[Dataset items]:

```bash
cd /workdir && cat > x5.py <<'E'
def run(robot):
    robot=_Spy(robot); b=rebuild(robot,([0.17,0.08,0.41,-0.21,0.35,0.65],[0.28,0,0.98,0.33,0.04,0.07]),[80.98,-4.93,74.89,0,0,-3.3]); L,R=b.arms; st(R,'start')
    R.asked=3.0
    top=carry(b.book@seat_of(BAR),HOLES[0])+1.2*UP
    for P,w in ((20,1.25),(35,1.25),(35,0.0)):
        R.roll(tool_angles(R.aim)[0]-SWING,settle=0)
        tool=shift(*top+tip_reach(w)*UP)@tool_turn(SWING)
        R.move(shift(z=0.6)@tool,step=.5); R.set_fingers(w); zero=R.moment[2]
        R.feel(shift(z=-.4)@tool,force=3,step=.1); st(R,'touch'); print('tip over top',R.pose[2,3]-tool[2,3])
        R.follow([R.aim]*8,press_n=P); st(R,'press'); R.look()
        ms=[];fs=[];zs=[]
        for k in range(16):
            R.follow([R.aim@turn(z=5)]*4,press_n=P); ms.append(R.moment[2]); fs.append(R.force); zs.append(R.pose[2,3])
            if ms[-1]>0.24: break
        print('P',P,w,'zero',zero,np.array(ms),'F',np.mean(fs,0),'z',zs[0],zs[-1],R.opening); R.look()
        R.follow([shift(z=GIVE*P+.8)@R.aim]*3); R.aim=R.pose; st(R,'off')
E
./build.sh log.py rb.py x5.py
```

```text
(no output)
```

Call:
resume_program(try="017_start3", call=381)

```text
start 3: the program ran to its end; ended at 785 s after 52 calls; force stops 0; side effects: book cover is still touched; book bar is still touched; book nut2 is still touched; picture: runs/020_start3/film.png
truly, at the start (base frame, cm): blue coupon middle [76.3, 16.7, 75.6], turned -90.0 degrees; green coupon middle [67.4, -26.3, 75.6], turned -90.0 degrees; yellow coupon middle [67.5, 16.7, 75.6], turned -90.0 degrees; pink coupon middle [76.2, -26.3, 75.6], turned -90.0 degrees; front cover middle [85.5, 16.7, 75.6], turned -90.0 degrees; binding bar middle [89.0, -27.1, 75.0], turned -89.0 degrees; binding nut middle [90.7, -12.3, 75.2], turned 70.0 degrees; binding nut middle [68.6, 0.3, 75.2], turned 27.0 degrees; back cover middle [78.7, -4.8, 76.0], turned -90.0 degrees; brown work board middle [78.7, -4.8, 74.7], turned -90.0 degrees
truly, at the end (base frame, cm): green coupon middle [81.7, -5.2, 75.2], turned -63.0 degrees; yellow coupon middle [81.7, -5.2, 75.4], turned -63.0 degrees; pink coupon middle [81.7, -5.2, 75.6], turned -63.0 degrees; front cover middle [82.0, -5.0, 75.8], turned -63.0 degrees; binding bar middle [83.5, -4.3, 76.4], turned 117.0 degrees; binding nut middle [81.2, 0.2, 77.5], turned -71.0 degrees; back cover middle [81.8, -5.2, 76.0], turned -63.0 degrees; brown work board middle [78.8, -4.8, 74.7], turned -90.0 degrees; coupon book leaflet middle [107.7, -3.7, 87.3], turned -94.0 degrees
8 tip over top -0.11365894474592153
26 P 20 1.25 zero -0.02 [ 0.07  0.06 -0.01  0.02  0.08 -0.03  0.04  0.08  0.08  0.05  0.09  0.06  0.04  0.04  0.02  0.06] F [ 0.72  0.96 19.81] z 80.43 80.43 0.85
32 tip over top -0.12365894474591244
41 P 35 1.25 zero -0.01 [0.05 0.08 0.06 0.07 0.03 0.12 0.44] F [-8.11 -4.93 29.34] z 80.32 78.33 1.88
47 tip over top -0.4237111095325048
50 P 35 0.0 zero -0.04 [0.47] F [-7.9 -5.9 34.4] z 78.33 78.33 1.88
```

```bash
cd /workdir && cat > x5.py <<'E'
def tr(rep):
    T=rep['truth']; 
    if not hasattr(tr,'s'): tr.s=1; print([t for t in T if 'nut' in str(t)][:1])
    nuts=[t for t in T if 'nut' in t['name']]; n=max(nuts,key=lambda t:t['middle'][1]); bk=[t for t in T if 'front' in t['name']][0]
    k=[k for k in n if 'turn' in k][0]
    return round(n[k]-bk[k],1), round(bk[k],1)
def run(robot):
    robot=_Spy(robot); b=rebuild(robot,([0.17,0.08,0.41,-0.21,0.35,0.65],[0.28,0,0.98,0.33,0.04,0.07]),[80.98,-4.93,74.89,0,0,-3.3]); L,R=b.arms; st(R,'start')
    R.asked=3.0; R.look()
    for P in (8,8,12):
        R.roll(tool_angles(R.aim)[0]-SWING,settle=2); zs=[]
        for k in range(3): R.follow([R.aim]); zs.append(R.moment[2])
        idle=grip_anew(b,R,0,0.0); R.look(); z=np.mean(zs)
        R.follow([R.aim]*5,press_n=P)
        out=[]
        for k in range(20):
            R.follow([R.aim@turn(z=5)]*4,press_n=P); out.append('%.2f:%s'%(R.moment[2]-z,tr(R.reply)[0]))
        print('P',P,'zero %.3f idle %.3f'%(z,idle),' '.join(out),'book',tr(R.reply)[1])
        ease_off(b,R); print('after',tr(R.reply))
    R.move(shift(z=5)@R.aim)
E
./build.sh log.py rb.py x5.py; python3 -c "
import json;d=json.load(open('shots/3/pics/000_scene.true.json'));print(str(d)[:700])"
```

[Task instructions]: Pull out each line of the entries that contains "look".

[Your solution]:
        R.follow([R.aim]*8,press_n=P); st(R,'press'); R.look()
        print('P',P,w,'zero',zero,np.array(ms),'F',np.mean(fs,0),'z',zs[0],zs[-1],R.opening); R.look()
    R.asked=3.0; R.look()
        idle=grip_anew(b,R,0,0.0); R.look(); z=np.mean(zs)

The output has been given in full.